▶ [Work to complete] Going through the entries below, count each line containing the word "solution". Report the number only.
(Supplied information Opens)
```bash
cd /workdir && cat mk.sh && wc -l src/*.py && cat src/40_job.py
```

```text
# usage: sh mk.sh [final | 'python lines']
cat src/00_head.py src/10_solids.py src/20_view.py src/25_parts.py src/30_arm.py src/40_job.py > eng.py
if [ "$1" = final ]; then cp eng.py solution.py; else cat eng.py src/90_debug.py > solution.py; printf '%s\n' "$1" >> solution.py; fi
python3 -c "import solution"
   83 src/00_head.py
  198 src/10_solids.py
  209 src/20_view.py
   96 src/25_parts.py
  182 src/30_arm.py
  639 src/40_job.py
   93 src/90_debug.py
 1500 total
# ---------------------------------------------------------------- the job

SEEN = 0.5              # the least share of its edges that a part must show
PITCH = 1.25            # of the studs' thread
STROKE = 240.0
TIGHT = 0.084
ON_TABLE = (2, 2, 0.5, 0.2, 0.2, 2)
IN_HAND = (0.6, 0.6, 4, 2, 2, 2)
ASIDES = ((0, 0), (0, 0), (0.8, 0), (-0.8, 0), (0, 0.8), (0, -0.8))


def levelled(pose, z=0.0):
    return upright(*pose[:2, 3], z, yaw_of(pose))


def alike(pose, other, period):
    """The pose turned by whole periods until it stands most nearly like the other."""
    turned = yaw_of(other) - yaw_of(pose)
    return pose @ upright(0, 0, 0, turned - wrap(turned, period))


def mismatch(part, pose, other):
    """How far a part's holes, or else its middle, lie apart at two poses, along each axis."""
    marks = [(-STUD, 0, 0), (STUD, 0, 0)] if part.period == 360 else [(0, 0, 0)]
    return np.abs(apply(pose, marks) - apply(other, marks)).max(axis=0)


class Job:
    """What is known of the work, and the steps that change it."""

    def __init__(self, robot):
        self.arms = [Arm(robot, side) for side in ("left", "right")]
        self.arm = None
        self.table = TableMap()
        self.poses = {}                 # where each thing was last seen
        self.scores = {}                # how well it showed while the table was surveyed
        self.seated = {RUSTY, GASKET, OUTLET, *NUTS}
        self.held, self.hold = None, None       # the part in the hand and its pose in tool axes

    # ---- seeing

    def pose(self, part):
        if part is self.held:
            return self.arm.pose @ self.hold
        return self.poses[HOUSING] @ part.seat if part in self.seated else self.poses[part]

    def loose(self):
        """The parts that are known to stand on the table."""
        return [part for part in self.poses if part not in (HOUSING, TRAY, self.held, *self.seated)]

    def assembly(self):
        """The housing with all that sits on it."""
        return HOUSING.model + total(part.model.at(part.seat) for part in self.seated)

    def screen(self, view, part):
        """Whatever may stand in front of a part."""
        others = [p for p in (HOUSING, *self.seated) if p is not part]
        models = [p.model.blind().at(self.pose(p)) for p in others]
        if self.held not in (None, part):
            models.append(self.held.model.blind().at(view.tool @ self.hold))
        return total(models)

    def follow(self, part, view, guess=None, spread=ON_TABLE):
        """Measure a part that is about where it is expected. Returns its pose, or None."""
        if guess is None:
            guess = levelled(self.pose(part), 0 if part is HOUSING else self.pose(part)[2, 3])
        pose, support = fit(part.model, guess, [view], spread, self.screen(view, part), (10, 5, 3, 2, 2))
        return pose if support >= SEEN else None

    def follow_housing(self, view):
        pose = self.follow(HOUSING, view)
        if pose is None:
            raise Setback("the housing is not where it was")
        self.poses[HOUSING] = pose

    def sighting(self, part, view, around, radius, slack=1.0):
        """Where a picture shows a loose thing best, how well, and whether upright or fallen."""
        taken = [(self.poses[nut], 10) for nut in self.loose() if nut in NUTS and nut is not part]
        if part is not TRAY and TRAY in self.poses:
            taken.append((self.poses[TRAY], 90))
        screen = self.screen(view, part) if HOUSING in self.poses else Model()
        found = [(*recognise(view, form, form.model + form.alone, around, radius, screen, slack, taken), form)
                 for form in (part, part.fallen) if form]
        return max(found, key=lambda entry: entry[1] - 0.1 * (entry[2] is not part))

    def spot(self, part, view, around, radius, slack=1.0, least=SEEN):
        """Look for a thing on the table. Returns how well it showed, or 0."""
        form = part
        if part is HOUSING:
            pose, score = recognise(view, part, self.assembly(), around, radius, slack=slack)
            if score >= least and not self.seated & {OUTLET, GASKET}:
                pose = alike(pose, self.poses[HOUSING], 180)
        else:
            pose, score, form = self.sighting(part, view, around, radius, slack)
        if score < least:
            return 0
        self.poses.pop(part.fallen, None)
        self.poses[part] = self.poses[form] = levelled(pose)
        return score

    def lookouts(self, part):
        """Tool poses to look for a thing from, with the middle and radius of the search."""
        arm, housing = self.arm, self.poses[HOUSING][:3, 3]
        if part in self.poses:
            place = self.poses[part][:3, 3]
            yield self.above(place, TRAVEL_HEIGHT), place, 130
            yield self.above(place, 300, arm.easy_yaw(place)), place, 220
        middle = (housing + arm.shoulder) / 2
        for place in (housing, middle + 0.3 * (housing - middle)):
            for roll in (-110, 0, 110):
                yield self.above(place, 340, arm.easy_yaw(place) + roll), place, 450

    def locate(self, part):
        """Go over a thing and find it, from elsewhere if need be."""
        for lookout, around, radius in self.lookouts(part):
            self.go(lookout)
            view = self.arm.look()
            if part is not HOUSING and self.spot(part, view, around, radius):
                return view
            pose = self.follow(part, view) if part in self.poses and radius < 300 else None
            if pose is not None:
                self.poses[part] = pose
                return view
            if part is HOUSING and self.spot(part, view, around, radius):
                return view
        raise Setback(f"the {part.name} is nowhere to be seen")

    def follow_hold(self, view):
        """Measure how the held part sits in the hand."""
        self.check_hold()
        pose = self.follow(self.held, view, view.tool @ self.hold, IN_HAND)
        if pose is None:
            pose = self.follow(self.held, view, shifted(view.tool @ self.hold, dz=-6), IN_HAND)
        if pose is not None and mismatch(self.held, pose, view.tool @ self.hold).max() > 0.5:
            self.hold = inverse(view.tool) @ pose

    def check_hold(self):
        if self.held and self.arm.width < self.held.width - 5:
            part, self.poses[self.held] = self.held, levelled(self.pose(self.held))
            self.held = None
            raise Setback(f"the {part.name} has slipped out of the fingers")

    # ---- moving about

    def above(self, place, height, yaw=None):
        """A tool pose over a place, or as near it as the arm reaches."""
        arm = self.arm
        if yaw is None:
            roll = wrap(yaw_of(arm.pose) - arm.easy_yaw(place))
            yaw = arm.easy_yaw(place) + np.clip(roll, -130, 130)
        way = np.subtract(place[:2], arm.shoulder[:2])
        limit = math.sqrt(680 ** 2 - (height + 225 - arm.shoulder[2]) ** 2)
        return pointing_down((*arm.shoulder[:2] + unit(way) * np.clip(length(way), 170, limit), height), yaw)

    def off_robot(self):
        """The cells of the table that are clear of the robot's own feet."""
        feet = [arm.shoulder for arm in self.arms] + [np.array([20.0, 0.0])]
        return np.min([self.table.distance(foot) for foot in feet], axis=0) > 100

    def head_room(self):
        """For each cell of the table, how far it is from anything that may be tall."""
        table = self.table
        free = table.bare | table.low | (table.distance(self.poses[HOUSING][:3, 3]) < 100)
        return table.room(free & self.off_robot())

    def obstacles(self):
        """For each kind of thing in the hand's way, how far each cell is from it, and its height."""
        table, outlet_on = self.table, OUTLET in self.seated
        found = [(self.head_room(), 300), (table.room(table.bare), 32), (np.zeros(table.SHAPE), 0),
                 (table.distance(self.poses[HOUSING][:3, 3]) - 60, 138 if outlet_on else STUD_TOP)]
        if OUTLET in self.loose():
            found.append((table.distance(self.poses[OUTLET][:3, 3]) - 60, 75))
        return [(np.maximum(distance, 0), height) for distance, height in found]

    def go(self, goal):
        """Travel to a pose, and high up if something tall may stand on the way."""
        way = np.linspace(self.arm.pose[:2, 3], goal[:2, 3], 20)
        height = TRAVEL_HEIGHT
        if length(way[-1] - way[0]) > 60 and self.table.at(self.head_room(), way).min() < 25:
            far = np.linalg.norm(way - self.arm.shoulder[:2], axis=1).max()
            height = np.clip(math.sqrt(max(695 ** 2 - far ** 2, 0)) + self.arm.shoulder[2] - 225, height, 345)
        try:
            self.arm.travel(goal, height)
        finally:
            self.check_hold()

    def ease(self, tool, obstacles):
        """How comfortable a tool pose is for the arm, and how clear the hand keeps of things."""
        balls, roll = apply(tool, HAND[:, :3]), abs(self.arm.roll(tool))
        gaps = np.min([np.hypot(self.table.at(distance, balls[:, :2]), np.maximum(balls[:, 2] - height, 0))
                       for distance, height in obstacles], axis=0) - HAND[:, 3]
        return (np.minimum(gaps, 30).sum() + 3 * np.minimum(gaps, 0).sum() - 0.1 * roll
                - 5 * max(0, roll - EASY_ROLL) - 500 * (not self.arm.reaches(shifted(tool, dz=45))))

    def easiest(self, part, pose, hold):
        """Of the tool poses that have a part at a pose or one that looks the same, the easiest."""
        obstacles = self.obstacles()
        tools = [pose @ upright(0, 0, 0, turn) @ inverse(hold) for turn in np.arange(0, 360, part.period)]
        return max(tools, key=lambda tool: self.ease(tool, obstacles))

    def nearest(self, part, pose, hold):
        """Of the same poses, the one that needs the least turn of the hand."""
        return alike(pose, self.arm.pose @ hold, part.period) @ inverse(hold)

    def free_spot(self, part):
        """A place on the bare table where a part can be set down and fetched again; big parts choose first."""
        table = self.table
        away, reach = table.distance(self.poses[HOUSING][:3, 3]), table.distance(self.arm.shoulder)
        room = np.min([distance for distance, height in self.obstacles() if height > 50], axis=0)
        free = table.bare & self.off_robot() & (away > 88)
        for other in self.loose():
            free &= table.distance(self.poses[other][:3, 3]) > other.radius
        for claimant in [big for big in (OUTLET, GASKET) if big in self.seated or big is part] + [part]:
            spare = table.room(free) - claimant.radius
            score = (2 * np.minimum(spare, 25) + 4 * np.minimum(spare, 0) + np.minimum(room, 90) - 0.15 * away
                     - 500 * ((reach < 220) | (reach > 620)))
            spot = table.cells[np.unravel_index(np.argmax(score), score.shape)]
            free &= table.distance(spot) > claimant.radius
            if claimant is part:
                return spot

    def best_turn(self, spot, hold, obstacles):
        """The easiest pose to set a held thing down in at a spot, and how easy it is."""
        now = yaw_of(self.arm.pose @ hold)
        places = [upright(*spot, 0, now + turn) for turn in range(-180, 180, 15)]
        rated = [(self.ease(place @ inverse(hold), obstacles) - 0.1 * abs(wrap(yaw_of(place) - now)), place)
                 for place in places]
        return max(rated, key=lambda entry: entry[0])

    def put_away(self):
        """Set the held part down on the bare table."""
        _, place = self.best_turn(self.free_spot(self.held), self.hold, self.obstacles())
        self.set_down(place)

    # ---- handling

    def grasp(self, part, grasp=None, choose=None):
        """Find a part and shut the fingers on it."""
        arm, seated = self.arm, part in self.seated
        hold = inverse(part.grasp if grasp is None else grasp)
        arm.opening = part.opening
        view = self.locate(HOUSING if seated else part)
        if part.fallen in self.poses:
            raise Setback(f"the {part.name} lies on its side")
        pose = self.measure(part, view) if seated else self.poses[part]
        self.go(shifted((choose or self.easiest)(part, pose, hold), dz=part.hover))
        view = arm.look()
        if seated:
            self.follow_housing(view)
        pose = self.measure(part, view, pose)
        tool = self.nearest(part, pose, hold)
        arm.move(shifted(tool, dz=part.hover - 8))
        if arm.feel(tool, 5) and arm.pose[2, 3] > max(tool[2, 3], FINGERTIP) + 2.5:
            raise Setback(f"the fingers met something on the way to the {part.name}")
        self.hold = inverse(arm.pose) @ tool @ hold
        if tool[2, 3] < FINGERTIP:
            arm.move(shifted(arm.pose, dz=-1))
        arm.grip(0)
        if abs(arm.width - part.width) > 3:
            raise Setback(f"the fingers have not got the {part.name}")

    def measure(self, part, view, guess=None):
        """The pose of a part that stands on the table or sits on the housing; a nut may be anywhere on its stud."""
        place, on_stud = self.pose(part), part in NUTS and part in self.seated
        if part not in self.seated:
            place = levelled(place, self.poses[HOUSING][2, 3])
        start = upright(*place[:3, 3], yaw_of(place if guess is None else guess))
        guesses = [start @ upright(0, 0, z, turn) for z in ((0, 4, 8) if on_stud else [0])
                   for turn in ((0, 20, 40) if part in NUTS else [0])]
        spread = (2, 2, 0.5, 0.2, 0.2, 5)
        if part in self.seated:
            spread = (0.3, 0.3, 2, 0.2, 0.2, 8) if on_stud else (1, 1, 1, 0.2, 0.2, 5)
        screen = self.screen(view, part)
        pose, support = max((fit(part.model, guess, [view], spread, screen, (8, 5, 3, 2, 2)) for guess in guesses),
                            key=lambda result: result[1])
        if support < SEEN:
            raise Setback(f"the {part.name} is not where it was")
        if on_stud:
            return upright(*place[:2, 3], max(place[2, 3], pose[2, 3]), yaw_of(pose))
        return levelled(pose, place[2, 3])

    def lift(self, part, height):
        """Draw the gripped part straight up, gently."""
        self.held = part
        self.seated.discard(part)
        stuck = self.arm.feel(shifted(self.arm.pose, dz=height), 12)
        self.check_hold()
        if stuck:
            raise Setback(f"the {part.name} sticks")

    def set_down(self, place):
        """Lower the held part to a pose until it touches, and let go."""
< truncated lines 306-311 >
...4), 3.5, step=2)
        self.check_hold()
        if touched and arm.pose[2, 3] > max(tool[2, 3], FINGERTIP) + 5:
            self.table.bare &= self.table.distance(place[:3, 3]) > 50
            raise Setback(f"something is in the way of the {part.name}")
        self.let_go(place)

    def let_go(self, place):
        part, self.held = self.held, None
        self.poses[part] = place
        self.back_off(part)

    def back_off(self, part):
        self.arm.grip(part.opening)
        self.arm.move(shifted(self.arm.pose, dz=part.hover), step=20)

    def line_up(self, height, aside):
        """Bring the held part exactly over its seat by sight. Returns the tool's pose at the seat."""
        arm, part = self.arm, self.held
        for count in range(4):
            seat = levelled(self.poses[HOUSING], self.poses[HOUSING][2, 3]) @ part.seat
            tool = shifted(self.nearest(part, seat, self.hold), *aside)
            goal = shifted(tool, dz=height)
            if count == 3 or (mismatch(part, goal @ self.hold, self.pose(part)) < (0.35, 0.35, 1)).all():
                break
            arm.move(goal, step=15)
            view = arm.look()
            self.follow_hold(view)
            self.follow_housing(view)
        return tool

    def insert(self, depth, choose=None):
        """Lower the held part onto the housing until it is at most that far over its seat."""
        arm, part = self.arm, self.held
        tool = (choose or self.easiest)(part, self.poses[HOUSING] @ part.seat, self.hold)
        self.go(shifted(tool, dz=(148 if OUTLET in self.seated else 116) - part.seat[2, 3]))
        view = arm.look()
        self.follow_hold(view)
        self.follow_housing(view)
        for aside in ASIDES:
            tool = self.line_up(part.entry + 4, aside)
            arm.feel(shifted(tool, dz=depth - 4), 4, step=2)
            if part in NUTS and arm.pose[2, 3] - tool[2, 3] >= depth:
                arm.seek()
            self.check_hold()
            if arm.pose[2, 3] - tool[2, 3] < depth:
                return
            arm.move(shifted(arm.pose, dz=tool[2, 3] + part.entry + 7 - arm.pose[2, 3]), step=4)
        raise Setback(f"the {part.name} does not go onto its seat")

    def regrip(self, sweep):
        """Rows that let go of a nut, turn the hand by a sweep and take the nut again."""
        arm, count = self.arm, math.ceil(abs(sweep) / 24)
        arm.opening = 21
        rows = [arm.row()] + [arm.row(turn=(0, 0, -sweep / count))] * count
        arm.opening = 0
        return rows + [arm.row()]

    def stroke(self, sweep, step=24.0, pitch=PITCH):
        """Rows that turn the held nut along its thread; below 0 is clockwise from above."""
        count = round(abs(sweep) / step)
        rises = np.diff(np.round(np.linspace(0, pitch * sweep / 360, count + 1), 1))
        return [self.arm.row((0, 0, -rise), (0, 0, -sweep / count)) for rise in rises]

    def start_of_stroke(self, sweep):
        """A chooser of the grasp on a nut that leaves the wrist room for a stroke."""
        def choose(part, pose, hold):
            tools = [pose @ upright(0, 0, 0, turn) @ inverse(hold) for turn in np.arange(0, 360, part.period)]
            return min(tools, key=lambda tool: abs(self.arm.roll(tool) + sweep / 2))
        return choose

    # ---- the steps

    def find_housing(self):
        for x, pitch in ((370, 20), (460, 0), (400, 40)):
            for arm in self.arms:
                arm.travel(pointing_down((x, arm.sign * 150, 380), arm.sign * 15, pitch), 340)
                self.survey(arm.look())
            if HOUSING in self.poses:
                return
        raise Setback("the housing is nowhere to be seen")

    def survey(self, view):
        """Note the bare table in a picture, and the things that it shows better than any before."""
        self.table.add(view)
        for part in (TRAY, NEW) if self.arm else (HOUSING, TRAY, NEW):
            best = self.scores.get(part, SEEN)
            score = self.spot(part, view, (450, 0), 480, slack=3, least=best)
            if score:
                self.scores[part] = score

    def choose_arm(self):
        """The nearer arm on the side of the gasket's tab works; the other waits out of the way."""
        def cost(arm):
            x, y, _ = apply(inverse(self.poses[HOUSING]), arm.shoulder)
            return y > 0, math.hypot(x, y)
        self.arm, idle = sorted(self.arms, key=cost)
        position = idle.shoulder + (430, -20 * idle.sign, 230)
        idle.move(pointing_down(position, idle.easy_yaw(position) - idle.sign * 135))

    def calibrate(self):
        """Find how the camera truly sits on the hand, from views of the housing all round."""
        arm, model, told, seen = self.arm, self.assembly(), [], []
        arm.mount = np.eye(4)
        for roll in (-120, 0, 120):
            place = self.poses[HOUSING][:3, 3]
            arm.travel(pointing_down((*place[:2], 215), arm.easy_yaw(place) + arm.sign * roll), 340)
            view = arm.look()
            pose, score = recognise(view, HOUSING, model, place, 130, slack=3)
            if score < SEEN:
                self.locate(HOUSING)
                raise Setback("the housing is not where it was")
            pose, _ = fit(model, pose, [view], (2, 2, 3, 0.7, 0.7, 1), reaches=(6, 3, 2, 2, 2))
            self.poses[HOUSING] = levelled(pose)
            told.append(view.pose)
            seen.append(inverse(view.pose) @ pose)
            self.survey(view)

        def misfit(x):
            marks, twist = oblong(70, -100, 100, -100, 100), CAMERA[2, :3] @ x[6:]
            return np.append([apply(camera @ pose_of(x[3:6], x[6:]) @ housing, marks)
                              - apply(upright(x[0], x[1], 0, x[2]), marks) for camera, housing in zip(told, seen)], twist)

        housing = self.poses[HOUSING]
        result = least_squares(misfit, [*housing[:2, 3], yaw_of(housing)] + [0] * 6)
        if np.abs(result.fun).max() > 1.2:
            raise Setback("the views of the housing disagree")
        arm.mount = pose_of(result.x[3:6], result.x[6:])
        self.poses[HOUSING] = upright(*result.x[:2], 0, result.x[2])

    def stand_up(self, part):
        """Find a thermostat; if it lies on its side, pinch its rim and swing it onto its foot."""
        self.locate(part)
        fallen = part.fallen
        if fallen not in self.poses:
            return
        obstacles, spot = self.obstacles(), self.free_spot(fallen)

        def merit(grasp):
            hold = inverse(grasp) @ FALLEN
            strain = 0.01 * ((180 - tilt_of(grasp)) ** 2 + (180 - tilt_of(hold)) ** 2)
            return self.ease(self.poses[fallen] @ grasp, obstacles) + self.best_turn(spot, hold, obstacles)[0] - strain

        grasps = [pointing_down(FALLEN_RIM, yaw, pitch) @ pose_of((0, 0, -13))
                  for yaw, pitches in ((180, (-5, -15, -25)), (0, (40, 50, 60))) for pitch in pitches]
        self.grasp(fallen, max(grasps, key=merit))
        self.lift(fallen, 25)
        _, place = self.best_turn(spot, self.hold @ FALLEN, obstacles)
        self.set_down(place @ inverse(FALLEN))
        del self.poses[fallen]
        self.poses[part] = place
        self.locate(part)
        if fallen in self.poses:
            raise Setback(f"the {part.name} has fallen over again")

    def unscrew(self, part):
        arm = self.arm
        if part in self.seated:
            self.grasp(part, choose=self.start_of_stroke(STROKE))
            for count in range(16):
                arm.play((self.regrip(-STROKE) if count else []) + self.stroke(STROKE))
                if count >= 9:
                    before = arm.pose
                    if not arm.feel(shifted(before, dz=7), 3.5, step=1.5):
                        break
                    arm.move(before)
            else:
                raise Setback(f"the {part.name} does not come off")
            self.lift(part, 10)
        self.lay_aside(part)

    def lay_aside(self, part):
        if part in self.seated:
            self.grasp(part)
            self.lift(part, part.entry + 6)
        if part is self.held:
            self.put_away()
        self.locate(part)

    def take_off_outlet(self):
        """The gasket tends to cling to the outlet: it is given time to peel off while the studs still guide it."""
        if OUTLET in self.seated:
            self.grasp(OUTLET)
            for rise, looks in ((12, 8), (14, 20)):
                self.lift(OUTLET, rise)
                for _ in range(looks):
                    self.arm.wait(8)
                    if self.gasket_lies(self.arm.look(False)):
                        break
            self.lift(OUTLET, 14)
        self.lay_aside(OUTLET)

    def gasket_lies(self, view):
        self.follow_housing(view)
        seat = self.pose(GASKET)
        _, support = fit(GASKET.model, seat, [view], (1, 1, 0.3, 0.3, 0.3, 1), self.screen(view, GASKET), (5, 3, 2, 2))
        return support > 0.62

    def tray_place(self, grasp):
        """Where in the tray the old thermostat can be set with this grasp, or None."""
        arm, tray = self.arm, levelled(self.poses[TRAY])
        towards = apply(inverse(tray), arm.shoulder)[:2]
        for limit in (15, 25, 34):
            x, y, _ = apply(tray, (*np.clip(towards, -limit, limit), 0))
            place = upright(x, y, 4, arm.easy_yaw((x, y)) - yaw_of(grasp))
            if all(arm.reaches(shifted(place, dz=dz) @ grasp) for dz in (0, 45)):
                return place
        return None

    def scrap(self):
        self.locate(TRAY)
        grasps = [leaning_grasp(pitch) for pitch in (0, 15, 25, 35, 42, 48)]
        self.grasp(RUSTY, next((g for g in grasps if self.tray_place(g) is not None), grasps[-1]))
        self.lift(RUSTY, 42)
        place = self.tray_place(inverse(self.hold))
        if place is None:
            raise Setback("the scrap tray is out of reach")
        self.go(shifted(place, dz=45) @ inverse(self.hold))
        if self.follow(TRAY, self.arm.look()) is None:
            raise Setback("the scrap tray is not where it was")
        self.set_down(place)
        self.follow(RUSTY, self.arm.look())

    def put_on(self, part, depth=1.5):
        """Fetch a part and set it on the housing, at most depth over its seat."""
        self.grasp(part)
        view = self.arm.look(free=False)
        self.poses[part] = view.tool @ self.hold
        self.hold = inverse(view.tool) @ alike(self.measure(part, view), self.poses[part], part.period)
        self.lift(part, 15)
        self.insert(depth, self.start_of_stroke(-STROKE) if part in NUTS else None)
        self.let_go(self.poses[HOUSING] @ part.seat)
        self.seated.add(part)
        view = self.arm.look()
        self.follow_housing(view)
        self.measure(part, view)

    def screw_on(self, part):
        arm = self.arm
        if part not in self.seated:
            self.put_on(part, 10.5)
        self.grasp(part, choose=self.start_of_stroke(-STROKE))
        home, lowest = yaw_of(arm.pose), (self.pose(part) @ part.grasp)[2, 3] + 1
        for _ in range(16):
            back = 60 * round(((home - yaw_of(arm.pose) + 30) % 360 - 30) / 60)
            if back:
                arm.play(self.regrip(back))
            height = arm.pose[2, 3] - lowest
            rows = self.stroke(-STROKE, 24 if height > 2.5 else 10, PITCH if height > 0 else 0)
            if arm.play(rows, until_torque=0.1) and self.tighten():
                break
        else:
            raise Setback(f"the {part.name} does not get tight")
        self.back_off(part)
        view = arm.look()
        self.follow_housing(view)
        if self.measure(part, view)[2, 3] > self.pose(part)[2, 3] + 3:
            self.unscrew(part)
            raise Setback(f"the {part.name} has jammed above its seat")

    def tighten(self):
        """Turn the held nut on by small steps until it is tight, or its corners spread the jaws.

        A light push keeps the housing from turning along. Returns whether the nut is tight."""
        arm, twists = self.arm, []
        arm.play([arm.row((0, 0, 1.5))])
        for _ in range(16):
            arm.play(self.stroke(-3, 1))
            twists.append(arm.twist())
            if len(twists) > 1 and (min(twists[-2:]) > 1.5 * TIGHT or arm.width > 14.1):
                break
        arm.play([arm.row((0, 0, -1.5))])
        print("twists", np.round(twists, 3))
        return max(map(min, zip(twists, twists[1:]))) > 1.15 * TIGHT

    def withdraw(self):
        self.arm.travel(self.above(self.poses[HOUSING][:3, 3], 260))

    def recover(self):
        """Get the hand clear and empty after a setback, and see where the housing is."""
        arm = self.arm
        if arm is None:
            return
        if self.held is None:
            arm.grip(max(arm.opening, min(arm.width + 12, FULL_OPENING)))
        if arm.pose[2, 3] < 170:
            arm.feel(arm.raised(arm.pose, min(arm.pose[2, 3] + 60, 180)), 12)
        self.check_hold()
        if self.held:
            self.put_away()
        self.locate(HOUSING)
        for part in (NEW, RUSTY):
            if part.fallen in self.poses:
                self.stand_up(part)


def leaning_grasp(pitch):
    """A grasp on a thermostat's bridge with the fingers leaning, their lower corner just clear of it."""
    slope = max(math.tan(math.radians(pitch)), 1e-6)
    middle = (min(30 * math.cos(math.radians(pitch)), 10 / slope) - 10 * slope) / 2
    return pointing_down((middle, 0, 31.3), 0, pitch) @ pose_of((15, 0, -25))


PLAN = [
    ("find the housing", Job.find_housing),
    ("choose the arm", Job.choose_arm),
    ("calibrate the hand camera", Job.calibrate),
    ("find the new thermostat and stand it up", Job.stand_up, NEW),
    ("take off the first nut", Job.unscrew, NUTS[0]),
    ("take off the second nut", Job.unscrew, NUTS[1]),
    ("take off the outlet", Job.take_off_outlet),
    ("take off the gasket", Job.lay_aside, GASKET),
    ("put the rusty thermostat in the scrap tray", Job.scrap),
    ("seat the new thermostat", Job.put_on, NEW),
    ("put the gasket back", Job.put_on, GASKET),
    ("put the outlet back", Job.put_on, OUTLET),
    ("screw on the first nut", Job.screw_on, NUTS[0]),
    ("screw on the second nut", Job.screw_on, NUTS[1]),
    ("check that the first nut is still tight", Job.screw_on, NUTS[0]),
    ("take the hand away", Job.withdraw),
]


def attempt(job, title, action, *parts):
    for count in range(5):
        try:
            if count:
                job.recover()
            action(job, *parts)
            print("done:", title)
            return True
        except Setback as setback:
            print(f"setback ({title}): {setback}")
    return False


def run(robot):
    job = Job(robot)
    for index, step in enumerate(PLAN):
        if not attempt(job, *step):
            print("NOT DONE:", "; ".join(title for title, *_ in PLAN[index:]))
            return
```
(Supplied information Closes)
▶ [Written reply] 2